Иные, подобно Корнелиусу, были католиками. В жизни назарейцы подражали смиренному отшельнику Вакенродера, отрекшемуся от собственной индивидуальности, чтобы отточить талант и поставить его на службу Господу. В монастыре Св. Исидора они следовали суровому распорядку: каждый работал в своей келье, а вечером все собирались в трапезной, чтобы сопоставить свои работы.
Назарейцы избегали светских увеселений, а свободное время посвящали пешеходным прогулкам или незамысловатым играм. Иногда они работали бесплатно: за изображения вех Крестного пути в церкви Сант’ Андреа делле Фратте им ничего не причиталось. Ходили они в национальном немецком костюме из черного бархата, с кружевными воротничками и манжетами, в берете, некоторые носили шпагу. У них были длинные волосы, «alla nazarena» (то есть как у Иисуса из Назарета), откуда и пошло прозвище назарейцы. Овербек был главой братства, в том числе и духовным.

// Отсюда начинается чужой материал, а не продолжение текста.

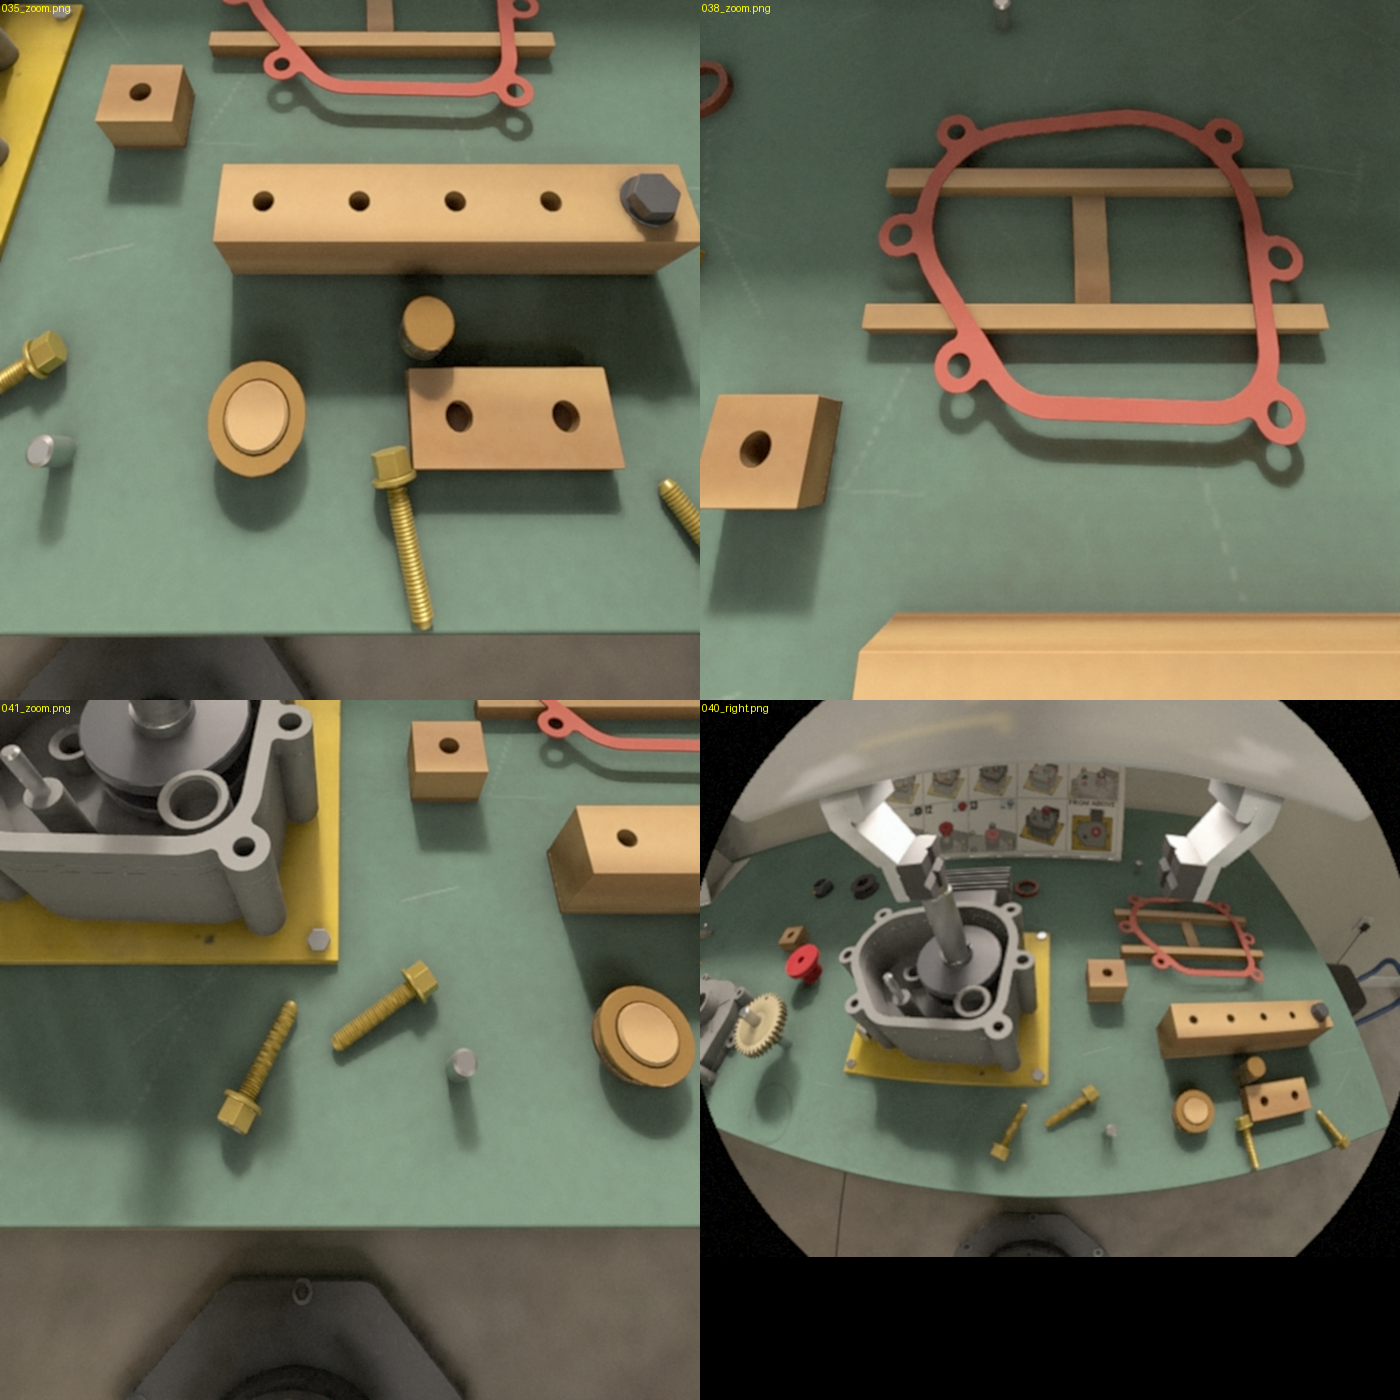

Высокий, худой, с длинными светлыми волосами и отрешенно-задумчивым взглядом, он выглядел, как настоящий отшельник. Со временем некоторые из назарейцев (Корнелиус, В. Шадов, И. Шнорр фон Карольсфельд и другие) вернулись на родину, другие (Овербек, Катель) жили Риме до конца своих дней. После длительной изоляции от внешнего мира в конце 1820-х годов назарейцы сделали шаг навстречу художникам из других стран. К тому времени они стали легендарными римскими персонажами, получили важные заказы (среди которых фрески в Палаццо Дзуккари и в залах Казино Массимо), и все иностранцы, проезжавшие через Рим, желали полюбоваться их работами. Движение назарейцев породило течение пуристов, которым, несмотря на ожесточенную полемику, удалось утвердиться и безраздельно царствовать на римской сцене до 1850-х годов.
В 1842 г. вышел манифест этого течения («О пуризме в искусствах»), составленный художником и литератором Антонио Бьянкини (Bianchini,1803-1884) и подписанный Овербеком, Тенерани и Минарди. Как и их иностранные собратья собратья по цеху, находившиеся в Риме русские художники общались с назарейцами, чьи произведения постепенно приобретали известность и в далекой России. Во время своего первого визита в Рим (1833) Жуковский неоднократно встречается с Овербеком и другими назарейцами и посещает Казино Массимо.
В его дневнике мы не раз найдем слова восхищения и преклонения перед Овербеком вроде: «Самый интересный и близкий к идеалу живописца есть Овербек» (ДЖ,293). В 1838-39 гг. в Риме он снова посещает представителей «германской школы», которой дает следующее определение: «правильность, мысль, Gemьth [чувство], правда, иногда сухость» (ДЖ,457).